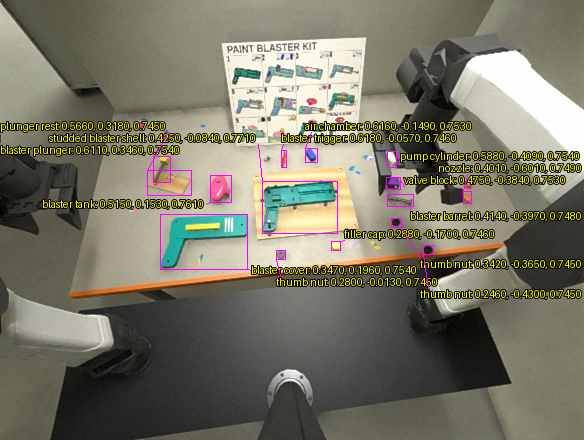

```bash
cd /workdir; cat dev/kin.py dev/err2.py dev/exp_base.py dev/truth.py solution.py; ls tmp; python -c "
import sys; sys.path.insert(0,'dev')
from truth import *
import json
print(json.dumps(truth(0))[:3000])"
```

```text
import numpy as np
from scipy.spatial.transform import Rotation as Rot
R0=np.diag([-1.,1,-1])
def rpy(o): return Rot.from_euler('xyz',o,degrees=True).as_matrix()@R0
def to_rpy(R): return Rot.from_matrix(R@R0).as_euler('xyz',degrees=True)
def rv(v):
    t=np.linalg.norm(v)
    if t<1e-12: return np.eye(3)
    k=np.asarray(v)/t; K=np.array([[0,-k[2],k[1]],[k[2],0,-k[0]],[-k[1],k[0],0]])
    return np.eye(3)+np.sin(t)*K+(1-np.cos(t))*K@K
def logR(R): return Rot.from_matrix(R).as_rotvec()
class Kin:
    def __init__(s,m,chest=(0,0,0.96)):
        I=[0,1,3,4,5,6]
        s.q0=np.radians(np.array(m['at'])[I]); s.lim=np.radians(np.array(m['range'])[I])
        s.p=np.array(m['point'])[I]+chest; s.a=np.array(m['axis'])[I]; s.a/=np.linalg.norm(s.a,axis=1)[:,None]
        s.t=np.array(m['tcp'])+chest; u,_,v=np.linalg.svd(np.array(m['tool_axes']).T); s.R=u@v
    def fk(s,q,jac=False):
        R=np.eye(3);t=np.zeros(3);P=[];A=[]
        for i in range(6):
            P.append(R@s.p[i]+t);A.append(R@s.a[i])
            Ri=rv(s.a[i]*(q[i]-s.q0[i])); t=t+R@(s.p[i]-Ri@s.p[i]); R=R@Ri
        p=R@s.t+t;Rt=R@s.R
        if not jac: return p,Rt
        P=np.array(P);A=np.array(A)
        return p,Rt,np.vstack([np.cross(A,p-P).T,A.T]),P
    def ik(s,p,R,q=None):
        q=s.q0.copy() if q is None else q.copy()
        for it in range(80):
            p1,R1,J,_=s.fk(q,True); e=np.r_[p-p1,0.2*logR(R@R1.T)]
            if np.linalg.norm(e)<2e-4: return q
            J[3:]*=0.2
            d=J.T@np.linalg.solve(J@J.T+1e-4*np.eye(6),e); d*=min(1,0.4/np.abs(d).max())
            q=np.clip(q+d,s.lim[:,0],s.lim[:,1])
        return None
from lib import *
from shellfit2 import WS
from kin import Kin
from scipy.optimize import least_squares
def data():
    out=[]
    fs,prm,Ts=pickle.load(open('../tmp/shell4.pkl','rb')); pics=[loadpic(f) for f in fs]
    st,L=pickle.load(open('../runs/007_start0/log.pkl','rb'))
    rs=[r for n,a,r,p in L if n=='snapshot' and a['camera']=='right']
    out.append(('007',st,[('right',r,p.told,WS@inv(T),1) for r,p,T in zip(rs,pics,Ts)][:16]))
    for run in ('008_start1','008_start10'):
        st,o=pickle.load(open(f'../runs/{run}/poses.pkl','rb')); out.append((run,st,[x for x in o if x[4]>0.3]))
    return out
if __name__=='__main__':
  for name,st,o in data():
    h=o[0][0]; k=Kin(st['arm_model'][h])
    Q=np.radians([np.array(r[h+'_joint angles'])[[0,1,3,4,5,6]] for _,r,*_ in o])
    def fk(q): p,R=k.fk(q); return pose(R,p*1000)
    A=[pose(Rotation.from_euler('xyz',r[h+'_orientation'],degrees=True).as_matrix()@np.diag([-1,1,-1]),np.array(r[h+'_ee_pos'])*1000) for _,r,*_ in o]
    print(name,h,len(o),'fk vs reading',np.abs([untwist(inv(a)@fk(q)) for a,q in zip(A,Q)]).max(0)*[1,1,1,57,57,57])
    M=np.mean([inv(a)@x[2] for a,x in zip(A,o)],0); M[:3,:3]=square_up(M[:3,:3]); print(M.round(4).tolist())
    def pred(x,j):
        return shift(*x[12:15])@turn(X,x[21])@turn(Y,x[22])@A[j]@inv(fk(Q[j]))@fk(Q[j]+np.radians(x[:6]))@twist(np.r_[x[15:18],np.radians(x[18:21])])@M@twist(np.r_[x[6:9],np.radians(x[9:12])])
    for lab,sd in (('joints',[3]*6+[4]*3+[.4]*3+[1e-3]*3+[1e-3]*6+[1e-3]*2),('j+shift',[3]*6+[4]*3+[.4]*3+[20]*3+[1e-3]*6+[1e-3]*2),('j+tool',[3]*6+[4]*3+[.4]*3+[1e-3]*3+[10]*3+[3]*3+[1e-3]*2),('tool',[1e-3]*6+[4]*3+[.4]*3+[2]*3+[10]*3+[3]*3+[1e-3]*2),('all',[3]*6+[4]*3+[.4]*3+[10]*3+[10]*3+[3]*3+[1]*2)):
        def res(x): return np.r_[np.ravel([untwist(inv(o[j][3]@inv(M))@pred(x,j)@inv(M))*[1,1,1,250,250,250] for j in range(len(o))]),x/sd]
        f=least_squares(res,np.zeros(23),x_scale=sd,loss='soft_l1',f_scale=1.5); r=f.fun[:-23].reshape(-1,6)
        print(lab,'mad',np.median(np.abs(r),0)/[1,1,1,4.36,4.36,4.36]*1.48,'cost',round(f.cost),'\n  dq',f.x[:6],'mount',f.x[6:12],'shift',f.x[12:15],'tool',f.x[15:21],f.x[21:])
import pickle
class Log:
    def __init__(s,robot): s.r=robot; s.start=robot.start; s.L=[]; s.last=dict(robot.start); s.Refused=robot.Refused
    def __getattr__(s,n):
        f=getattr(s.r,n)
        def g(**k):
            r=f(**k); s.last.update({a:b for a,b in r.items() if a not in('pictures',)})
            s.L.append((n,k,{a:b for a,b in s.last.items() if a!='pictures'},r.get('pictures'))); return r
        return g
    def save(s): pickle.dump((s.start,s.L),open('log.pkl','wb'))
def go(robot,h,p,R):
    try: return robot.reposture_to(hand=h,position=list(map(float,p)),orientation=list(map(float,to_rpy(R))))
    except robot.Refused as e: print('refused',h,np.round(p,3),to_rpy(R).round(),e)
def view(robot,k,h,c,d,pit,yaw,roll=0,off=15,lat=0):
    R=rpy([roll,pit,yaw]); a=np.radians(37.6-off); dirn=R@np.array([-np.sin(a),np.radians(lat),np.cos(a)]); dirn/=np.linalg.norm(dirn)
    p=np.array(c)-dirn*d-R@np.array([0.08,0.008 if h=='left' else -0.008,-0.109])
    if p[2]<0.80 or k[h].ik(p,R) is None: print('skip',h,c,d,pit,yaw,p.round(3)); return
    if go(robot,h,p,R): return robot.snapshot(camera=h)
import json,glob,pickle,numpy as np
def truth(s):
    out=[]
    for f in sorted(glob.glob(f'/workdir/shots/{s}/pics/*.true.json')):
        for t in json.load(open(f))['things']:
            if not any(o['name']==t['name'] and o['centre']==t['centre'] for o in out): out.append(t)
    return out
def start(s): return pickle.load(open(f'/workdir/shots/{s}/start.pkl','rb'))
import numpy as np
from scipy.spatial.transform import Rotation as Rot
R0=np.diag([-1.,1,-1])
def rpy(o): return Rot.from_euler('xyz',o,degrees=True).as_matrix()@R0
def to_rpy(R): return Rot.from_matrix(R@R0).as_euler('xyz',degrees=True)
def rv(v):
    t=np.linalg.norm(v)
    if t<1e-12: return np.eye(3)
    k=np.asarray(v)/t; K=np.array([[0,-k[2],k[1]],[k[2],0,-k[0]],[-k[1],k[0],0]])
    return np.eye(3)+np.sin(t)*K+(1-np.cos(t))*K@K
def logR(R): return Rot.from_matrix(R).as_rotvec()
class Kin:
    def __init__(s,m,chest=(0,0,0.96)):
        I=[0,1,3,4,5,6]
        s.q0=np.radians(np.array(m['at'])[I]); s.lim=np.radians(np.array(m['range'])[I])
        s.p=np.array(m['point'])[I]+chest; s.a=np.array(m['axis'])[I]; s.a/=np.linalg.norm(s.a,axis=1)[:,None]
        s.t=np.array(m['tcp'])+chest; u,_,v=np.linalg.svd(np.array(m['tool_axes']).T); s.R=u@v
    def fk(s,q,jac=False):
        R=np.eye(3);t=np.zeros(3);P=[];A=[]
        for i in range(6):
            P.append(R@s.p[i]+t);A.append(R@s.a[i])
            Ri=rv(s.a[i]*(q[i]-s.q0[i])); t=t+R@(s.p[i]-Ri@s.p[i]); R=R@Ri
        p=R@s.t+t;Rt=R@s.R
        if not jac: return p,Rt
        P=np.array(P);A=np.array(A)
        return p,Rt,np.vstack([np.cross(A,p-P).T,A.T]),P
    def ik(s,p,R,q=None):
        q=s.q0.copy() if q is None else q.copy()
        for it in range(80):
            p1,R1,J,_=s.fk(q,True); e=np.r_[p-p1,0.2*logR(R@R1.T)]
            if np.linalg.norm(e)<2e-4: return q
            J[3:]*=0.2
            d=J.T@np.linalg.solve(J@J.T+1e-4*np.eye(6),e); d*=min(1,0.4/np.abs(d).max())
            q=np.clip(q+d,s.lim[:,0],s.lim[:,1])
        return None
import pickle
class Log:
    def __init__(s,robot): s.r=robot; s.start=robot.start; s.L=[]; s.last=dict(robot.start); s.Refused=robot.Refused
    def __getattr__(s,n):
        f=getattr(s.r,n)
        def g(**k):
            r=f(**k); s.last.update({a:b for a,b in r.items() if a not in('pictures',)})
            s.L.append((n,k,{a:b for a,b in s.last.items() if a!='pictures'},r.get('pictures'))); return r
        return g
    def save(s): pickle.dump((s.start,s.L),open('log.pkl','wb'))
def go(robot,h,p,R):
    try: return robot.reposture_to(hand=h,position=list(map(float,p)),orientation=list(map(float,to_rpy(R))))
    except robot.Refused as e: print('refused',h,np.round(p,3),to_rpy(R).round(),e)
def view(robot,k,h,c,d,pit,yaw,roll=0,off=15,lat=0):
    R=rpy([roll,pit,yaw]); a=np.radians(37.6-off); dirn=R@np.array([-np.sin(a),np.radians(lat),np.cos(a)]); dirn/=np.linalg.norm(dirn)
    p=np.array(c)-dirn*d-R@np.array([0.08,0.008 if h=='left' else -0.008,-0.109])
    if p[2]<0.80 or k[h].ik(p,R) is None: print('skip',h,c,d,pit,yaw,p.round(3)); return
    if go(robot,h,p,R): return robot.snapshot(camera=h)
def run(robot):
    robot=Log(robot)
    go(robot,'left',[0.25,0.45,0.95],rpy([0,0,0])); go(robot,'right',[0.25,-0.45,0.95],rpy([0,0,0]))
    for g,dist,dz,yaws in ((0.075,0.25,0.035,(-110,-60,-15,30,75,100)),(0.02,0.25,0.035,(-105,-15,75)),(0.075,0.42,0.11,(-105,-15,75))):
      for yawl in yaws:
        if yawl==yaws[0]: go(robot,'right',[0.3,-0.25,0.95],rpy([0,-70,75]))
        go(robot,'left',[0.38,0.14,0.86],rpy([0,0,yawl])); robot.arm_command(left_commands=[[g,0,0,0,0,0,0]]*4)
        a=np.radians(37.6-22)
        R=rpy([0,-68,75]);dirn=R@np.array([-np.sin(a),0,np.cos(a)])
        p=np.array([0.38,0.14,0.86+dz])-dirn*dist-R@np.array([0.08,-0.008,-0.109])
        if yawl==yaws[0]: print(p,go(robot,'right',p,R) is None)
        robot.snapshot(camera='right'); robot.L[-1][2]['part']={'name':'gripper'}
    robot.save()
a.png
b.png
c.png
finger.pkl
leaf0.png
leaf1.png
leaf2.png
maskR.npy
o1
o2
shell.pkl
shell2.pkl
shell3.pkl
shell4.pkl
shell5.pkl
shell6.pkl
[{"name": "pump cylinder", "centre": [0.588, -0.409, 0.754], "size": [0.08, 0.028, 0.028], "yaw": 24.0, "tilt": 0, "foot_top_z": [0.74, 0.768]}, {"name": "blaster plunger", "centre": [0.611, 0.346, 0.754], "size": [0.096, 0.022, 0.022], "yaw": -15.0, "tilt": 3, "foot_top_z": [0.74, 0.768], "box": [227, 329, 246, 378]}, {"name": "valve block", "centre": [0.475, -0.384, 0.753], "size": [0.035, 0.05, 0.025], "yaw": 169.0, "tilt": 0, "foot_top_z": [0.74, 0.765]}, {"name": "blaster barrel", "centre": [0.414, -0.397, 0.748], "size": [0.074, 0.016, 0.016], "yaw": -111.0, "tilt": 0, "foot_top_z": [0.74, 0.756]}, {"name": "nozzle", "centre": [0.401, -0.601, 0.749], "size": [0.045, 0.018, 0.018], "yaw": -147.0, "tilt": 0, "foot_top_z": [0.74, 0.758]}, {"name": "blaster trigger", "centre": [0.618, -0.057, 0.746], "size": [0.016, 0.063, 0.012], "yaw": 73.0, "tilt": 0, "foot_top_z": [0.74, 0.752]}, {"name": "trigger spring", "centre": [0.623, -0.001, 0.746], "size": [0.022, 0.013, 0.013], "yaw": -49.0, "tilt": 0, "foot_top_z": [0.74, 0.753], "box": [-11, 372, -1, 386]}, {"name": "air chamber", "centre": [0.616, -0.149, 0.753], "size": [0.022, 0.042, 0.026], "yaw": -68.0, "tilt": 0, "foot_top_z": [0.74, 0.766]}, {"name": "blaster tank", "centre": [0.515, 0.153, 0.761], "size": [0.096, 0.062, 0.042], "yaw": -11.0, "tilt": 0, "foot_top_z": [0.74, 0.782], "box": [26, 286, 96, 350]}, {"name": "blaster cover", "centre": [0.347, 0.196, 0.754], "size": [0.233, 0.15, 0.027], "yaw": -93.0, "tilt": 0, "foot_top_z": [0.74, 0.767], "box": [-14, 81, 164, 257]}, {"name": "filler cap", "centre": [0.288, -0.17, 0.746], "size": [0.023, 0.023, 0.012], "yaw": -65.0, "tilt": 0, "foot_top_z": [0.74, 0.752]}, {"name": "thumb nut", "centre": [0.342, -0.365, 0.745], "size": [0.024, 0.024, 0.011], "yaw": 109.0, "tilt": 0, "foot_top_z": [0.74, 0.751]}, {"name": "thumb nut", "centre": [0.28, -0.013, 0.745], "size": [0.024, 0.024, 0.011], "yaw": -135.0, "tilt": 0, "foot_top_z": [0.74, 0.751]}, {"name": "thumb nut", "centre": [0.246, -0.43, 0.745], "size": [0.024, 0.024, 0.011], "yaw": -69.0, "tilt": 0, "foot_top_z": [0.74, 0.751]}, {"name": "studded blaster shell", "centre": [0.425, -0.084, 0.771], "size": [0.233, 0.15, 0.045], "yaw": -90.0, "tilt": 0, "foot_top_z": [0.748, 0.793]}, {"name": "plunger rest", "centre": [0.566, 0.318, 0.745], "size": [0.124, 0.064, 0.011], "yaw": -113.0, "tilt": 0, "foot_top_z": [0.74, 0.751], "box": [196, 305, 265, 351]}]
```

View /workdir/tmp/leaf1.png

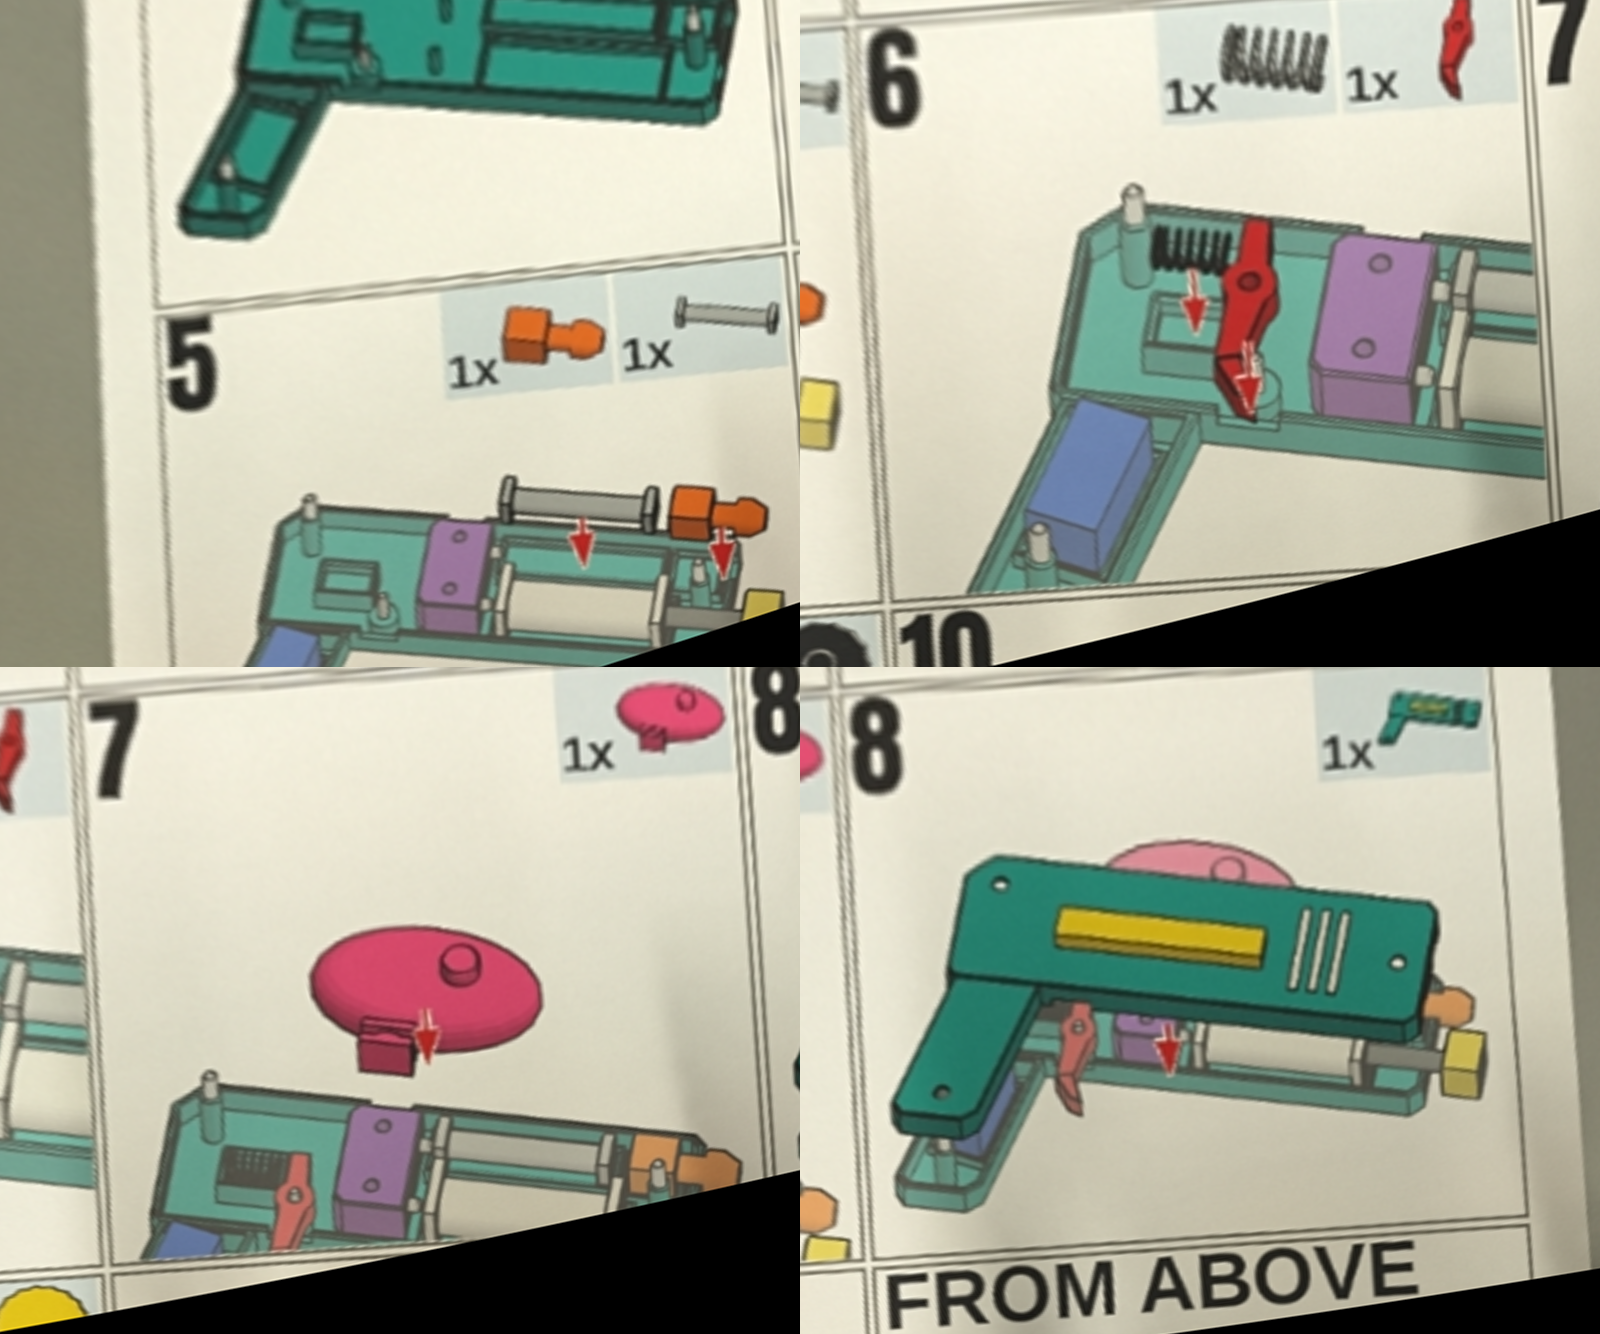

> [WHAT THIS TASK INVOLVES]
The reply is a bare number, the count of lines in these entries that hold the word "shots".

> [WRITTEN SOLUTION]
2